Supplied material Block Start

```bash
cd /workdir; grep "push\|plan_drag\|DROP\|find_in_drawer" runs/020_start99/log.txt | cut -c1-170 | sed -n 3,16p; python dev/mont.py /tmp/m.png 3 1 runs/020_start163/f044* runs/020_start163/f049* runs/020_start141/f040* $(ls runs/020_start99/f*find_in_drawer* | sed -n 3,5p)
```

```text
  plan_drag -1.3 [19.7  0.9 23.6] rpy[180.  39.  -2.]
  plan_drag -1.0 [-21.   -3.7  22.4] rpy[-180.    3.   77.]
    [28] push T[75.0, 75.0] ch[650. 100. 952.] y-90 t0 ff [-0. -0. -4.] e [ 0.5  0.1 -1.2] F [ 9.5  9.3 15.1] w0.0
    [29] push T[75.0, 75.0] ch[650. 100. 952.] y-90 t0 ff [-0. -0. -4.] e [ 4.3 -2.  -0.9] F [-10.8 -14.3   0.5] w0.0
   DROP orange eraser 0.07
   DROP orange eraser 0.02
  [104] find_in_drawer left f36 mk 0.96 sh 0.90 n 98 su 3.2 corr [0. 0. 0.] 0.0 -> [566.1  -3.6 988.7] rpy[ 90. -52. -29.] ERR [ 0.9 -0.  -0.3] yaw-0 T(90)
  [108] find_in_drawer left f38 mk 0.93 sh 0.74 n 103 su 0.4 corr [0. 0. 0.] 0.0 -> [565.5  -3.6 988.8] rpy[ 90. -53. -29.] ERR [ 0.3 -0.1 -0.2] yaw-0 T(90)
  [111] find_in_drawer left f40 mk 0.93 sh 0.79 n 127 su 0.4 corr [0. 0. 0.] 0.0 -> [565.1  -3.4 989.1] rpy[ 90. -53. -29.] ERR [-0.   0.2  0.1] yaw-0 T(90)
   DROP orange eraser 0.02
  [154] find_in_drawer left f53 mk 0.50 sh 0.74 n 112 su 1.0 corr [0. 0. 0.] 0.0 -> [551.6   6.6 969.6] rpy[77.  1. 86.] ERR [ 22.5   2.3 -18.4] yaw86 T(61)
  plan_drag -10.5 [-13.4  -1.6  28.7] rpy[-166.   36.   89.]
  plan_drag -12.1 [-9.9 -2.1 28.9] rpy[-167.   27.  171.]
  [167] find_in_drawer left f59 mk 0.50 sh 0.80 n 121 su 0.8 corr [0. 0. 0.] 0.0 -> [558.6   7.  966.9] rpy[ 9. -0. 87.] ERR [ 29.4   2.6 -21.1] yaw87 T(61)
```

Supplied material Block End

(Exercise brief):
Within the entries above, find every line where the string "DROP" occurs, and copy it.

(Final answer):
cd /workdir; grep "push\|plan_drag\|DROP\|find_in_drawer" runs/020_start99/log.txt | cut -c1-170 | sed -n 3,16p; python dev/mont.py /tmp/m.png 3 1 runs/020_start163/f044* runs/020_start163/f049* runs/020_start141/f040* $(ls runs/020_start99/f*find_in_drawer* | sed -n 3,5p)
   DROP orange eraser 0.07
   DROP orange eraser 0.02
   DROP orange eraser 0.02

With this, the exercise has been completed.